Dans la ville de Zurich, les personnes à l’assistance sociale – qui est très restrictive – sont déjà au nombre de 8000. Les services municipaux prévoient que, jusqu’en juillet 2010, chaque mois, 100 personnes supplémentaires seront obligées d’avoir recours à l’assistance sociale et à ses contrôles tatillons (Tages-Anzeiger, 12.09.09).

• Les sanctions appliquées par les bureaux de chômage contre les personnes sans emploi se multiplient. En 2000, 18 % des chômeurs et chômeuses ont été sanctionnés et ont subi une perte d’indemnité. En 2009: 22 % ! Une personne sans emploi peut être sanctionnée parce qu’elle arrive avec 11 minutes de retard à un rendez-vous avec un conseiller en placement.

Plus le chômage augmente, plus la répression contre les chômeurs s’accroît. La quasi-obligation d’accepter un emploi avec une forte baisse de salaire, un temps de déplacement allongé, des conditions de travail dégradées est un élément central de la politique du Conseil fédéral et du patronat.

Ce système capitaliste porte en lui le chômage comme la nuée porte l’orage. On le voit en Suisse depuis bientôt vingt ans. Deux données suffisent.

– En 1990, avant que l’économie commence à plonger (au sommet du cycle conjoncturel), le nombre de chômeurs (chômage + chômage partiel, en moyenne annuelle) était de 18'100, soit un taux de 0,5 %. En 2001, leur nombre était de 67'200 et le taux de 1,7 %. En 2007, leur nombre était de 109’200 et le taux de 2,8 %.

– L’augmentation du nombre de personnes ayant un taux d’activité inférieur à 90 %, souhaitant travailler davantage et étant prêtes à prendre dans les 3 mois un travail avec plus d’heures est la suivante:
2004       237’000
2005       254’000
2006       259’000
2007       263’000
2008       275’000 (dont 54’000 hommes et 221’000 femmes).

• Autrement dit, un chômage constant et minant sert de bras de levier pour abaisser et fragiliser les salaires et péjorer les conditions de travail. Cela se constate dans la stagnation des salaires et le recul du pouvoir d’achat de la majorité des salarié·e·s depuis plus de dix ans.

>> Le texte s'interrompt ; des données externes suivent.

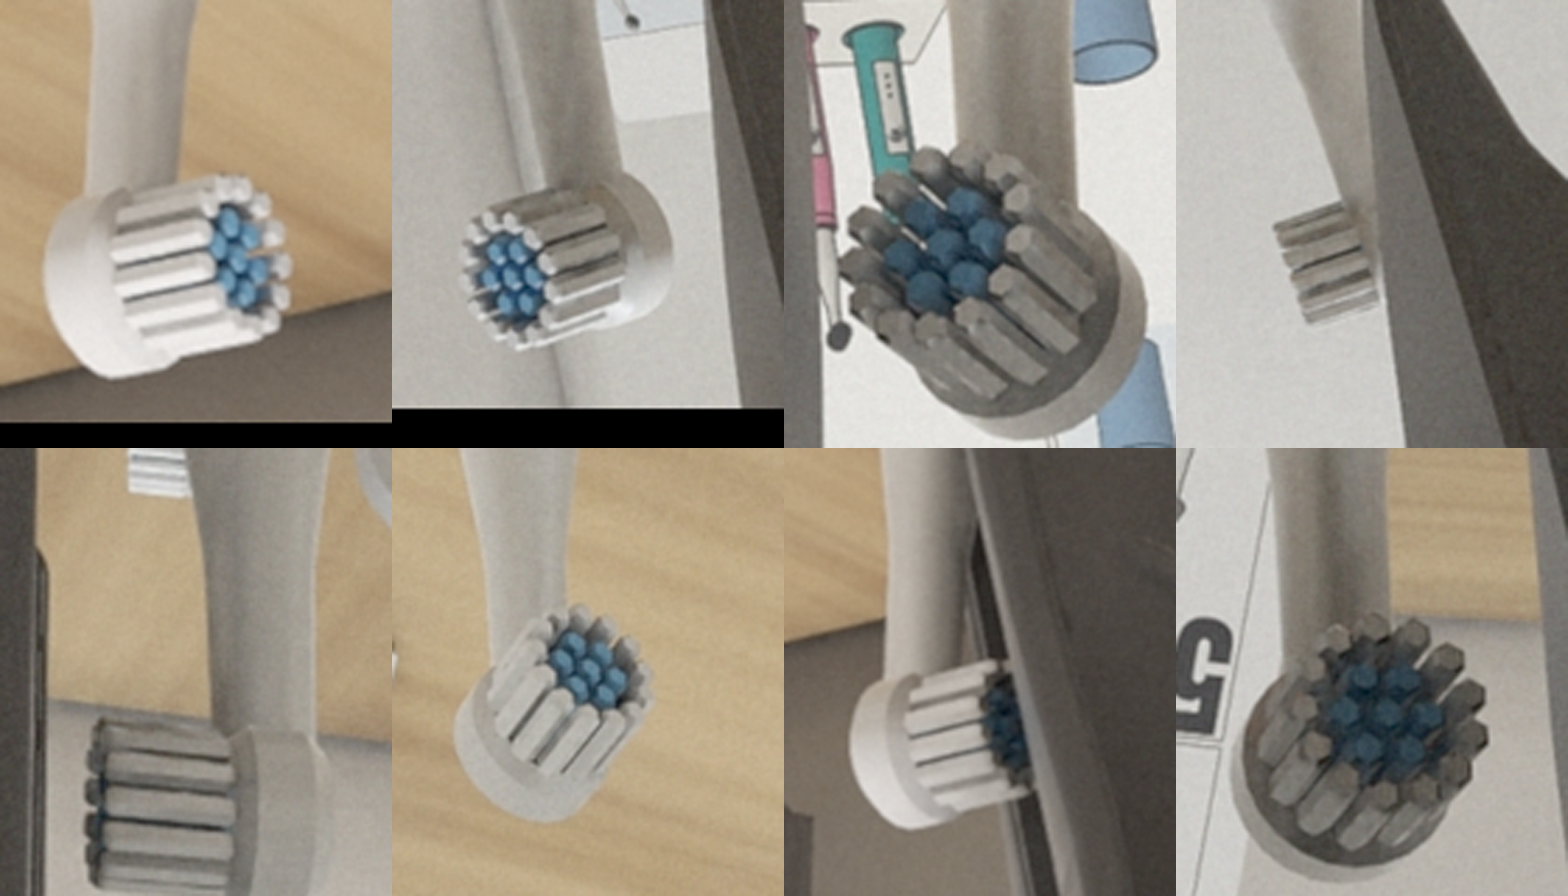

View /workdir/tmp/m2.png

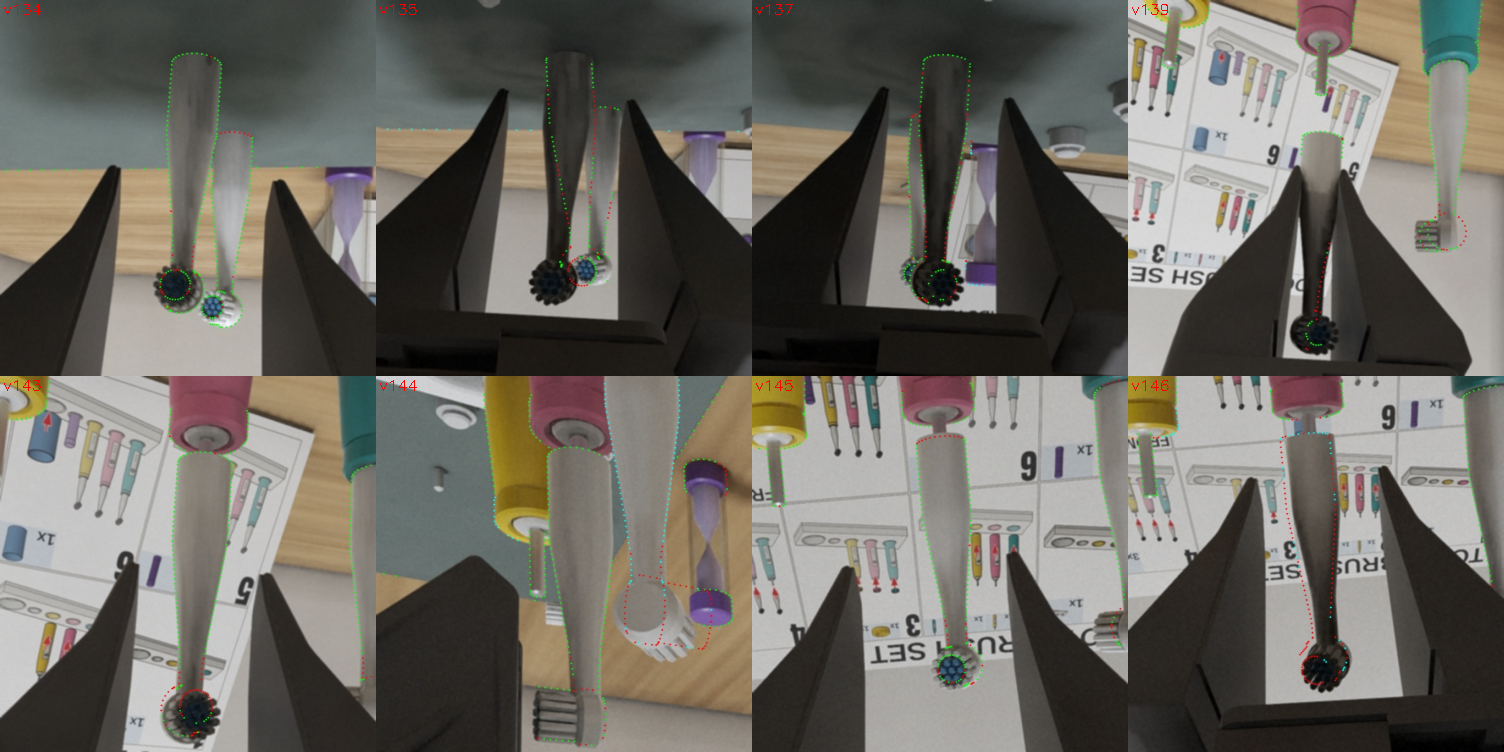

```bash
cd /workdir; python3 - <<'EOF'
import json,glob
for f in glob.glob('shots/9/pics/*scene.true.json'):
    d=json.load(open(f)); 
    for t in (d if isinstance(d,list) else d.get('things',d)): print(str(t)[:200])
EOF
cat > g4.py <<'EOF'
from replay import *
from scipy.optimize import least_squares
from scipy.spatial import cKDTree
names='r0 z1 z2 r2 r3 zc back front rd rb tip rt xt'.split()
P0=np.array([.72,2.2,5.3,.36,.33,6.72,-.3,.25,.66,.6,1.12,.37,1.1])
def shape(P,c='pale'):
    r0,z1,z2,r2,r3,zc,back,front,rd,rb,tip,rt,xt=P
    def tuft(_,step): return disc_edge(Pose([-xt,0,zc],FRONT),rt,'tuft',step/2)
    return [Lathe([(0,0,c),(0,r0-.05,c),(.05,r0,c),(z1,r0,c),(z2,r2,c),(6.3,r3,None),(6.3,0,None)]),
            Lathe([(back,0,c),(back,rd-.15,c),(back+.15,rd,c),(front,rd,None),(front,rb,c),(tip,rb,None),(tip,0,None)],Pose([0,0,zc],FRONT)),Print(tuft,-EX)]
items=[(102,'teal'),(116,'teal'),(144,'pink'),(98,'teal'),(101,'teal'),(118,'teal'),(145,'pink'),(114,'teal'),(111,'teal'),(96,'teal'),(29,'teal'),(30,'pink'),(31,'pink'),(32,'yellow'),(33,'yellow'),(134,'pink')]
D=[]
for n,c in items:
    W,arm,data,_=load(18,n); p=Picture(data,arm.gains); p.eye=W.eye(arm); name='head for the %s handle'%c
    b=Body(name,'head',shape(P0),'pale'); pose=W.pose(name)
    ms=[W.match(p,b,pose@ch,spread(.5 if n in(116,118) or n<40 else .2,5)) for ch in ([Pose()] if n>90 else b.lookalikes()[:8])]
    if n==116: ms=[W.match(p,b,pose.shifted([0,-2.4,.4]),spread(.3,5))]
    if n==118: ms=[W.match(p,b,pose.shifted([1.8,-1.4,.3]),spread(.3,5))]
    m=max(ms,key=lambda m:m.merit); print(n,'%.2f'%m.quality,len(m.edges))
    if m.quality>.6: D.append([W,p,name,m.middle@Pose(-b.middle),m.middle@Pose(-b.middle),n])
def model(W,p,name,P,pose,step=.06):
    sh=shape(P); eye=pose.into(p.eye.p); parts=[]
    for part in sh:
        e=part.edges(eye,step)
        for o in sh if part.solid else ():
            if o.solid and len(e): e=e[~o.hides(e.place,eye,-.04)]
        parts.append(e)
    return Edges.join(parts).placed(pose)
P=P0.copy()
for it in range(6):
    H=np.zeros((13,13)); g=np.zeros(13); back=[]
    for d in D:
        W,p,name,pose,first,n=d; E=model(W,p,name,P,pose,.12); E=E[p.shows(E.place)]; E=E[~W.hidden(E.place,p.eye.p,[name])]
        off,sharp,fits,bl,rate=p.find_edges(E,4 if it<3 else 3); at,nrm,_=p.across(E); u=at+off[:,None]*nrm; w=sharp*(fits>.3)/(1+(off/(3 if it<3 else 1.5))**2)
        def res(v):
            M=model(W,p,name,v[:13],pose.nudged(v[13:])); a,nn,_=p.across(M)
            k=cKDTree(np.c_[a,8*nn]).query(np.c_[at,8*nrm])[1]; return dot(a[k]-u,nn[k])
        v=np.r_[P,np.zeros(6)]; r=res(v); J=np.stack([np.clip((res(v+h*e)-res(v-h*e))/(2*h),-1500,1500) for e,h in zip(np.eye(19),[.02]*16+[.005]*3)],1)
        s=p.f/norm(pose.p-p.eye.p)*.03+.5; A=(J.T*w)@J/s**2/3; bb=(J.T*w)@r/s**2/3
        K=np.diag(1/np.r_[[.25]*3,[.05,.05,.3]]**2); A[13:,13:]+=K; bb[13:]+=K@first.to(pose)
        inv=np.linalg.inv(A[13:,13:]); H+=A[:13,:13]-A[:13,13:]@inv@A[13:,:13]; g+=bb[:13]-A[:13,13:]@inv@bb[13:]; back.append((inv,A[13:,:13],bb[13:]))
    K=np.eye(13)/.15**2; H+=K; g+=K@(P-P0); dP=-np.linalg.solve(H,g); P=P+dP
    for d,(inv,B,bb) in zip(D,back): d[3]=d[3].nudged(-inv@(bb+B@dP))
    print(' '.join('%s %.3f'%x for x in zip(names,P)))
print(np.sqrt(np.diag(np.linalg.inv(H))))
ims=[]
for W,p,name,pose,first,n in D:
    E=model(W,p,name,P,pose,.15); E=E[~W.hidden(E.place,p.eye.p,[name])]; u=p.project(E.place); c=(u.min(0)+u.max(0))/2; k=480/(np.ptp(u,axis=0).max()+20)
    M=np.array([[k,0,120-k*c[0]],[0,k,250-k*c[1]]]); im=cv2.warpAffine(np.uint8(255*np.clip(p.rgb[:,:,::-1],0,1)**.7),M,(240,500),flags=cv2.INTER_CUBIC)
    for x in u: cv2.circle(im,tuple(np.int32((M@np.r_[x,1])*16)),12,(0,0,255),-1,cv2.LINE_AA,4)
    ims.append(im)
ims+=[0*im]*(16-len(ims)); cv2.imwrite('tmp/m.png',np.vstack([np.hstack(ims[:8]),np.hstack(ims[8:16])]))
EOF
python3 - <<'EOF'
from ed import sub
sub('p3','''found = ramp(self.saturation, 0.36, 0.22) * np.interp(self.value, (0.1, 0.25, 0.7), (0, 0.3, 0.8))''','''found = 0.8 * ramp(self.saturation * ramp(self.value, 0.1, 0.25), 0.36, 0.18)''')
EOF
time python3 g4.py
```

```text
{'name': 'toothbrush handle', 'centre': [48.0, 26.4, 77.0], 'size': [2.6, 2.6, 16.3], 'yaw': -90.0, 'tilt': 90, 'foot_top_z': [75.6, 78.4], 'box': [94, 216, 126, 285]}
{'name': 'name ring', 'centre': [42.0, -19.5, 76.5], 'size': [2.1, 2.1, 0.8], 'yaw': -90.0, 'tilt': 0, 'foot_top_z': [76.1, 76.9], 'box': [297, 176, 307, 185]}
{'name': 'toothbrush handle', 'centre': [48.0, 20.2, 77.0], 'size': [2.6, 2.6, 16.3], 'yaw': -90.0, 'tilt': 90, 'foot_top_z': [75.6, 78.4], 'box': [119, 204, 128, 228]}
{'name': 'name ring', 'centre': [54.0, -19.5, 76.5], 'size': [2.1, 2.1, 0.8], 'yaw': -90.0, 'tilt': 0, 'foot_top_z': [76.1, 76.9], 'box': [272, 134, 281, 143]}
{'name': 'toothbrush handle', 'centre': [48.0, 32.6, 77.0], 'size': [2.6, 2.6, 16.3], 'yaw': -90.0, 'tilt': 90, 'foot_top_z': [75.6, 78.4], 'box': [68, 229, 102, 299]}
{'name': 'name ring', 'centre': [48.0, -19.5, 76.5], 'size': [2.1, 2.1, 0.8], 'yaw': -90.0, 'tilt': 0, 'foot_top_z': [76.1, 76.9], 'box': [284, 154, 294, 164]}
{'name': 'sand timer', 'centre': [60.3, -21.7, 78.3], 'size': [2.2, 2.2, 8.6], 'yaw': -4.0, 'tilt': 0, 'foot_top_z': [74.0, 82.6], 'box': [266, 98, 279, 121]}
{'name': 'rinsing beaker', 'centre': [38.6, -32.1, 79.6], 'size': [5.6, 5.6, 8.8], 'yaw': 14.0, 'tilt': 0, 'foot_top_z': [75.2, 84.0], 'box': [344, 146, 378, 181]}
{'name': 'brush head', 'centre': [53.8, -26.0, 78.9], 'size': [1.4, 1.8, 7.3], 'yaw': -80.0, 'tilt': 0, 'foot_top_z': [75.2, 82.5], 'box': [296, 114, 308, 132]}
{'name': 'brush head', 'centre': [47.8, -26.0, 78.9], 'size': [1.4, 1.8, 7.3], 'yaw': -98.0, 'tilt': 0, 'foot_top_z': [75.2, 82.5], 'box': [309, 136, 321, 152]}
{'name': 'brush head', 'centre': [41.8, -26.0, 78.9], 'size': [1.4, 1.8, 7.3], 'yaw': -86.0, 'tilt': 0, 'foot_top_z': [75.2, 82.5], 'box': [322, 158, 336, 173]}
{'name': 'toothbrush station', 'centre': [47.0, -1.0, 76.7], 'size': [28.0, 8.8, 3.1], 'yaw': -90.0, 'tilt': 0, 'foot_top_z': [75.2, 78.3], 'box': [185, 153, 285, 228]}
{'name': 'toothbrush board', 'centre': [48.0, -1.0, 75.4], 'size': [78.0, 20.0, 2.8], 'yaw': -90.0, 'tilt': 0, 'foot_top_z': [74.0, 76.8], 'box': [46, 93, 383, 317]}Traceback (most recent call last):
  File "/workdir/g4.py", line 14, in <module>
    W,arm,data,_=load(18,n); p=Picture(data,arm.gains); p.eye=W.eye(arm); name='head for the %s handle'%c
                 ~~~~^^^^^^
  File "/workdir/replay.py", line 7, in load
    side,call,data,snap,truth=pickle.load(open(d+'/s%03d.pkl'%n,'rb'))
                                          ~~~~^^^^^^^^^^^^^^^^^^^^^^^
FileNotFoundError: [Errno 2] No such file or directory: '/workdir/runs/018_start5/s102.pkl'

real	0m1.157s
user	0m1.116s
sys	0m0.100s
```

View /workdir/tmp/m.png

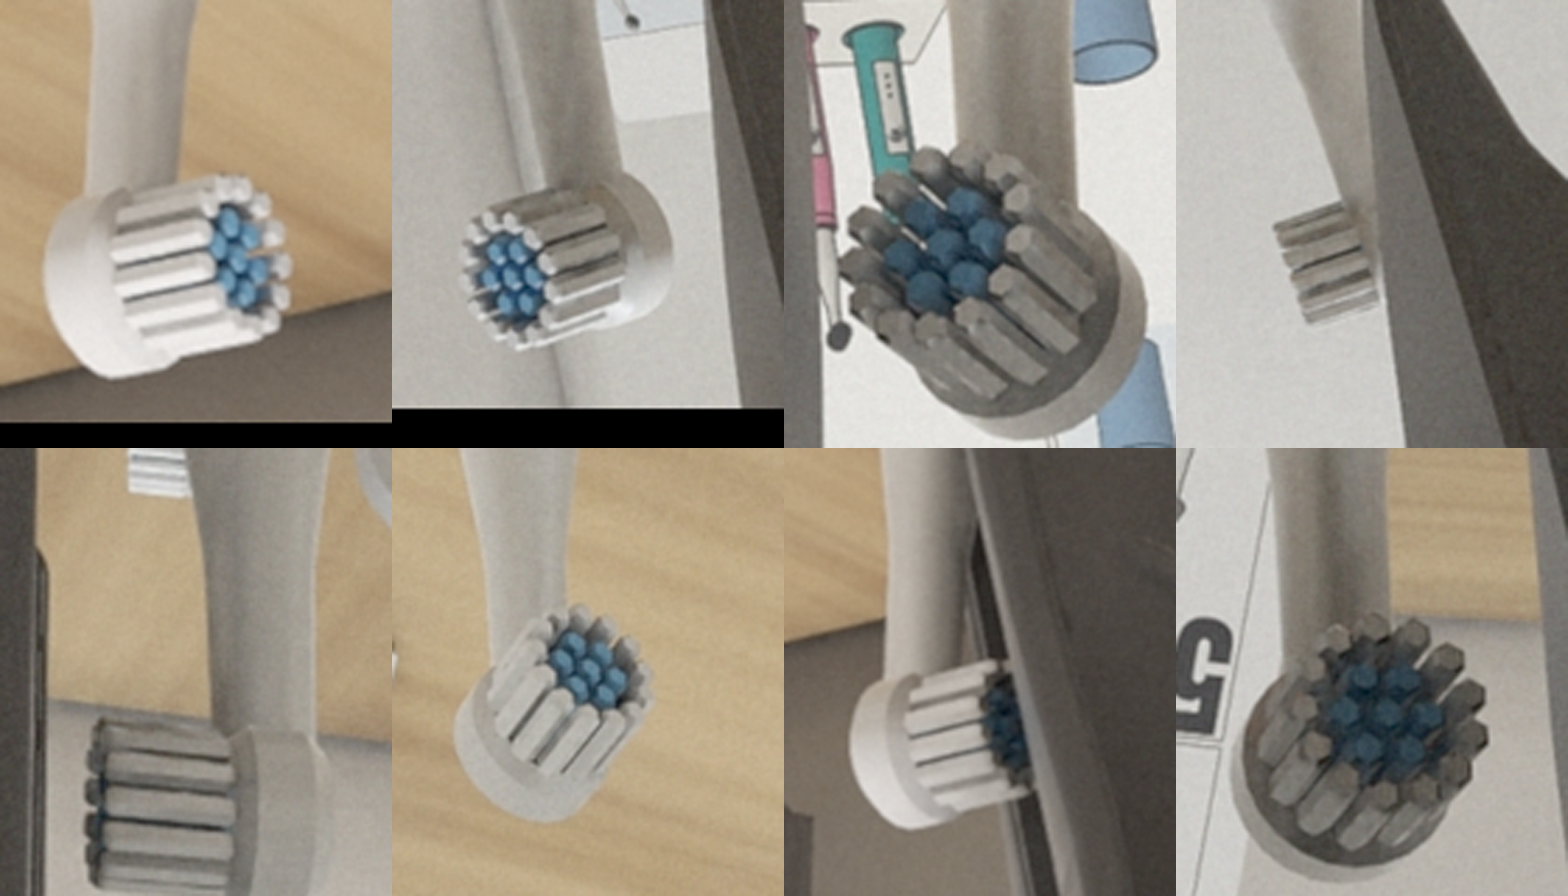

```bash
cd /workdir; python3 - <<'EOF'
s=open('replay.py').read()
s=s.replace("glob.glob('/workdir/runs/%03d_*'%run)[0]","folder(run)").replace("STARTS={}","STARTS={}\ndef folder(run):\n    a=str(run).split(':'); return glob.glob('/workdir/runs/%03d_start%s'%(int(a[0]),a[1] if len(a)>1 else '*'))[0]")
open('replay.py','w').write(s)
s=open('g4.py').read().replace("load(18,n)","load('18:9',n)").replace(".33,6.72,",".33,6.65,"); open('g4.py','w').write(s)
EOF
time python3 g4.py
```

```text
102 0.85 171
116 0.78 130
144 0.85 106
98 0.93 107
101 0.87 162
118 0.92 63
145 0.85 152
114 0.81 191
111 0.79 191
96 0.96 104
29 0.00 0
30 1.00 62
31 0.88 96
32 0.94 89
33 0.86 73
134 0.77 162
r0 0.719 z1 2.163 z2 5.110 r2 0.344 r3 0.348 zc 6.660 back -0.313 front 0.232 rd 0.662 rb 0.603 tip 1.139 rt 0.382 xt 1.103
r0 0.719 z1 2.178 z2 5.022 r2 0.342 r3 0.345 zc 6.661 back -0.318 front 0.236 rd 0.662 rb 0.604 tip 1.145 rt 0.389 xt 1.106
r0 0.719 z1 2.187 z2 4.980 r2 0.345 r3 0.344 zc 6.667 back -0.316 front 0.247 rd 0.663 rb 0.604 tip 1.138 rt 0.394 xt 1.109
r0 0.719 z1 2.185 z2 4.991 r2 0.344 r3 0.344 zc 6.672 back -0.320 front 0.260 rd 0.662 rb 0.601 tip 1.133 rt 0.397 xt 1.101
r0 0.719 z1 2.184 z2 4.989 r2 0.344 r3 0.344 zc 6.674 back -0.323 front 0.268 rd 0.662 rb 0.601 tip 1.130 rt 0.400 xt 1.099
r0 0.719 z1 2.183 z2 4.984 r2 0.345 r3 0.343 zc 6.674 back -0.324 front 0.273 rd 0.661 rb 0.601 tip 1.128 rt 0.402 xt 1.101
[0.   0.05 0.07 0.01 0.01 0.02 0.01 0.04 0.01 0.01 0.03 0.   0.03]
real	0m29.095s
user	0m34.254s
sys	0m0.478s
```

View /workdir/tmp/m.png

Pour bloquer ce bras de levier inhumain est nécessaire un mouvement d’ensemble de celles et ceux qui travaillent ensemble, dans tous les secteurs.

Au bout du tunnel: la lumière ou un train ?

Une formule fleurit: «On voit la lumière au bout du tunnel.» Le gouvernement et le patronat prédisent une relance, certes lente, de l’économie. Ils sont plus prudents à propos du chômage. En effet, les licenciements collectifs vont tomber cet automne comme les feuilles mortes.

• Les employeurs ont utilisé le chômage partiel subventionné. Ils en ont profité pour licencier des salarié.e.s à statuts temporaires. Ils ont sélectionné celles et ceux qui leur semblaient les plus «profitables». Le chômage partiel – vanté par les sommets de l’Union syndicale suisse (USS) – a souvent dissous le sentiment de solidarité, chacun étant «chez lui» avec «sa crainte».

Ayant épuisé cette ressource, le patronat va licencier ou même fermer des départements entiers ou des entreprises. La «lumière au bout du tunnel» risque d’être celle d’un train qui menace celles et ceux qui se trouvent sur son passage.

• Le premier train pourrait bien être une nouvelle hausse du chômage. L’étude de Manpower sur les Perspectives d’Emploi (4e trimestre 2009) prévoit le plus important recul de l’emploi depuis le début de ses prévisions en 2005. L’UPS prévoit de façon non pessimiste – selon ses propres termes – un taux de chômage officiel supérieur à 5,5 % en 2010. Il était de 3,8 % en août 2009 et de 2,3 % en juillet 2008 !

• Cette hausse du chômage est directement liée à un choix des employeurs, dans le cadre des contraintes du système capitaliste. La crise du capitalisme international pousse les patrons: 1° «à réduire les capacités de production» (fermer des ateliers, des entreprises, licencier) ; 2° à accroître la productivité (la production par heure et par travailleur) et en même temps à faire pression sur les salaires ; 3° à diminuer au maximum les impôts sur le capital, donc à s’opposer au «déficit public» (aux dépenses sociales – «frein à l’endettement») lorsque les «dépenses publiques» ne leur profitent pas directement.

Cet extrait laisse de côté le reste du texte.